2. The toroidal type continuously variable transmission according to claim 1, wherein the bearing is a thrust needle bearing in a shape of a circular ring, and

the bearing is formed substantially concentrically with a surrounding of the oval hole for supporting a force in a thrust direction.

3. A toroidal type continuously variable transmission, comprising:

an input side disk and an output side disk arranged concentrically with a first axis and opposed to each other;

a power roller held between the input and output side disks;

a trunnion disposed so as to swing around a second axis which is twisted to the first axis; and

an outer ring contained in a pocket portion provided at a center portion of the trunnion in a direction of the second axis,

wherein the trunnion includes:

a main body portion extended substantially in parallel with the second axis;

a pair of bent wall portions extended from both end portions of the main body portion;

pivot shafts extended to outer sides from the bent wall portions along with the second axis; and

an oval hole, of which longitudinal axis extends in a direction perpendicular to the second axis, formed on a center portion of the main body portion in a direction of the second axis,

wherein a bearing for movably supporting the outer ring in the direction perpendicular to the second axis is provided between the main body portion of the trunnion and the outer ring,

wherein the outer ring includes:

a first shaft portion for rotatably supporting the power roller; and

a second shaft portion arranged substantially concentrically with the first shaft portion and supported by the oval hole of the trunnion movably via a radial bearing along a direction perpendicular to the second axis, and

wherein tangential forces generated between the power roller and both of the input and output side disks are supported on the second shaft portion, the radial bearing and the trunnion.

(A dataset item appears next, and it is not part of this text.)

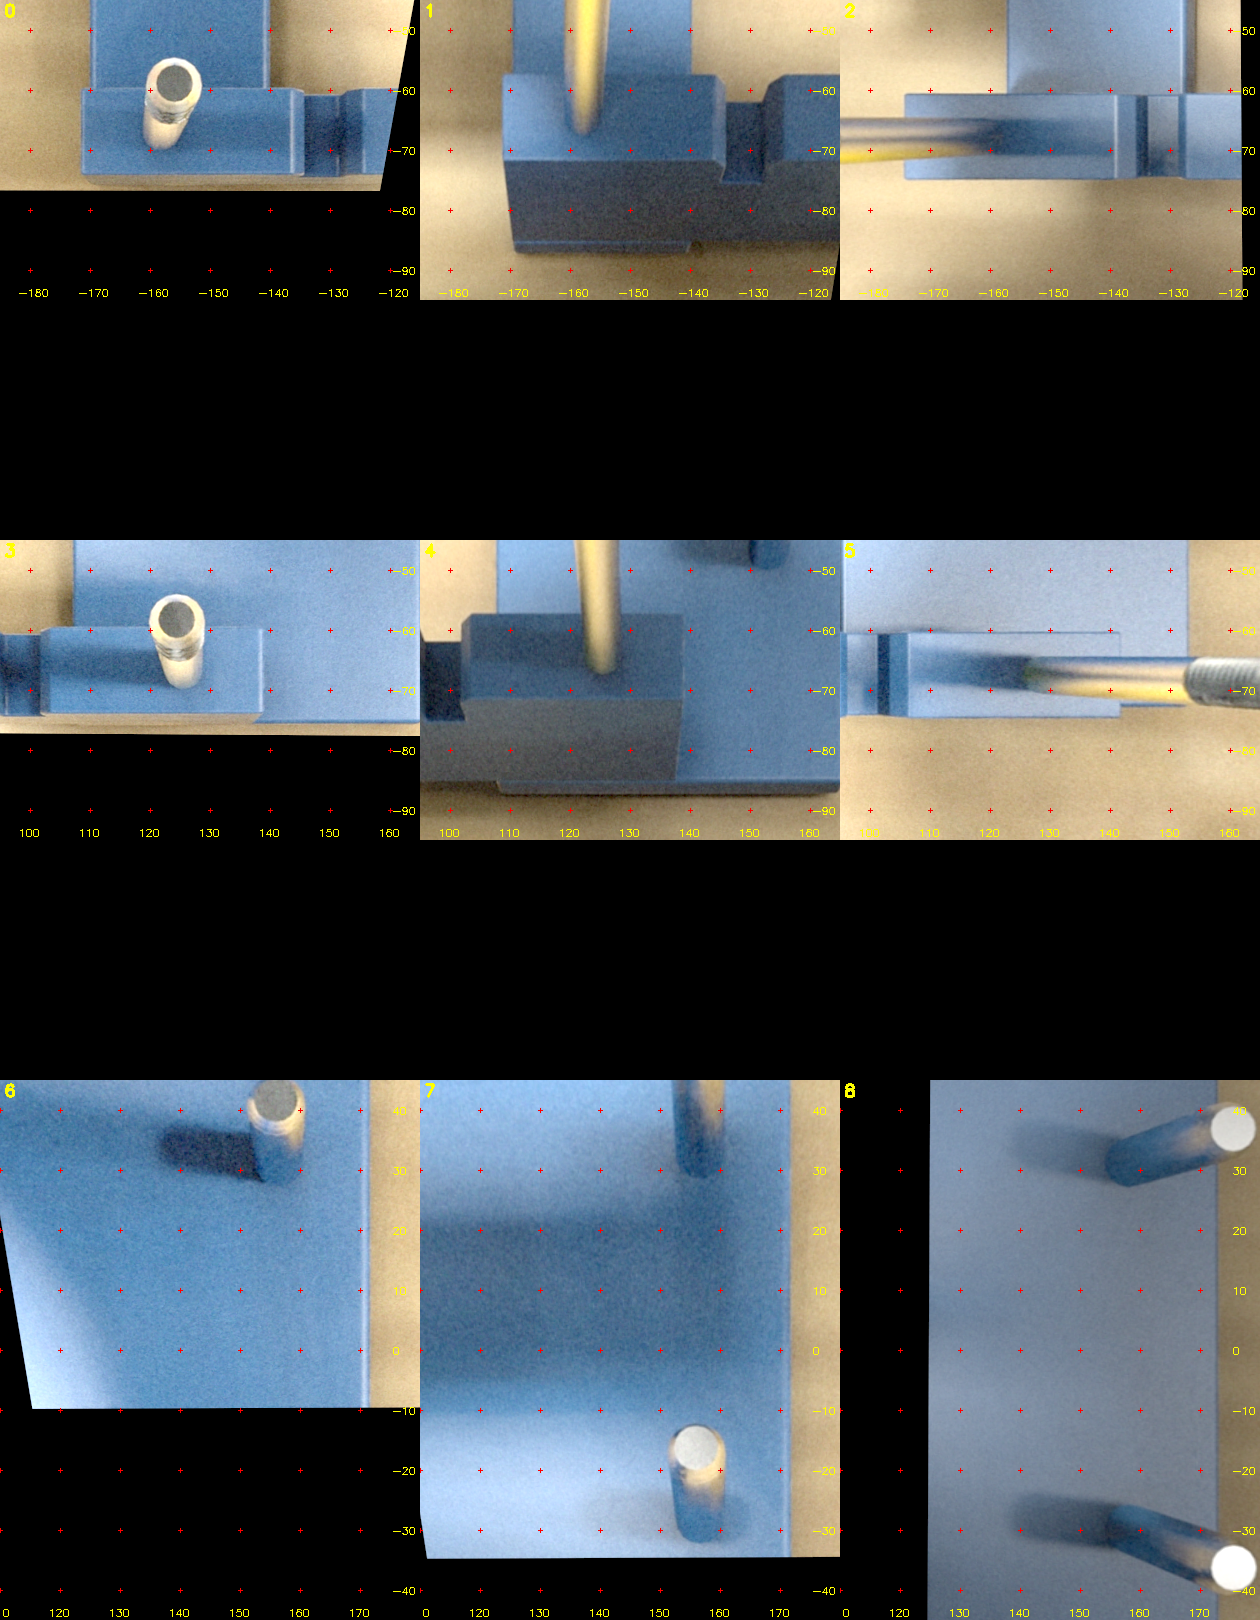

4. The toroidal type continuously variable transmission according to claim 3, wherein the bearing comprises:

a pair of thrust needle bearings supporting a force in a thrust direction and extended linearly along the direction perpendicular to the second axis,

wherein and the thrust needle bearings is opposed to each other across the oval hole.

5. The toroidal type continuously variable transmission according to claim 1, further comprising:

an substantially ring-like oil guide member provided between the main body portion of the trunnion and the outer ring and the oil guide member provided on an inner side of the bearing so as to surround the oval hole,

wherein a first oil groove is formed on a face of the oil guide member which abuts with the outer ring,

the first oil groove communicates with a trunnion side oil path for a lubricant formed on the trunnion and is ring shape which is concentric with the oval hole, and

wherein a second oil groove is formed on a face of the outer ring which abuts with the oil guide member,

the second oil groove opposes to the first oil groove and communicates with an outer ring side oil path for lubricant formed on the outer ring,

the second oil groove of which diameter is substantially the same as that of the first oil groove and is arranged concentric with the second shaft portion.

6. The toroidal type continuously variable transmission according to claim 3, further comprising:

an substantially ring-like oil guide member provided between the main body portion of the trunnion and the outer ring and the oil guide member provided on an inner side of the bearing so as to surround the oval hole,

wherein a first oil groove is formed on a face of the oil guide member which abuts with the outer ring,

the first oil groove communicates with a trunnion side oil path for a lubricant formed on the trunnion and is ring shape which is concentric with the oval hole, and

wherein a second oil groove is formed on a face of the outer ring which abuts with the oil guide member,

the second oil groove opposes to the first oil groove and communicates with an outer ring side oil path for lubricant formed on the outer ring,

the second oil groove of which diameter is substantially the same as that of the first oil groove and is arranged concentric with the second shaft portion.